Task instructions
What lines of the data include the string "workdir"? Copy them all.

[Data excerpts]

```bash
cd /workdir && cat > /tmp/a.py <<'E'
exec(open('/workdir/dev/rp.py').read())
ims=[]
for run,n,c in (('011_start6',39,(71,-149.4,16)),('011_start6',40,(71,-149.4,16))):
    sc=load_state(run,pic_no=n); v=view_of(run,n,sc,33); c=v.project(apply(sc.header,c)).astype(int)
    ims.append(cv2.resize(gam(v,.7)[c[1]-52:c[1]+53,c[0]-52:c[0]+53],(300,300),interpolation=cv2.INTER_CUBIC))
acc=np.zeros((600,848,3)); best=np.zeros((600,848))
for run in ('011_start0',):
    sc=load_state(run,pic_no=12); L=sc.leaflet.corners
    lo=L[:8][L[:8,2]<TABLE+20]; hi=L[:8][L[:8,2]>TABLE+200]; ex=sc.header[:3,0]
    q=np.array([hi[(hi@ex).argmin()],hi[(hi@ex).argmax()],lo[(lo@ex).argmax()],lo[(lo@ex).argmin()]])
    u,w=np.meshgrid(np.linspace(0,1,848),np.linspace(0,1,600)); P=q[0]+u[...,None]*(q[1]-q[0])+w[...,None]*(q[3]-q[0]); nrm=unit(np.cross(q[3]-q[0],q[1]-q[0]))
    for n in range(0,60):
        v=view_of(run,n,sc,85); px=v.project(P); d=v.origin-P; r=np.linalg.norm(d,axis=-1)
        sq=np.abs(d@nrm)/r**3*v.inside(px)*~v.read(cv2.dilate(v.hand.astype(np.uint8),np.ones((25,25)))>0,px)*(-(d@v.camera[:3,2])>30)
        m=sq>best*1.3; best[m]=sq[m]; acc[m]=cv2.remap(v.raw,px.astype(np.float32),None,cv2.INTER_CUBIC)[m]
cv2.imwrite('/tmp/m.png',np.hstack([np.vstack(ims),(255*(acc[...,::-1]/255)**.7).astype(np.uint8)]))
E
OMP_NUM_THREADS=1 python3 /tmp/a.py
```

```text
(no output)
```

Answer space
cd /workdir && cat > /tmp/a.py <<'E'
exec(open('/workdir/dev/rp.py').read())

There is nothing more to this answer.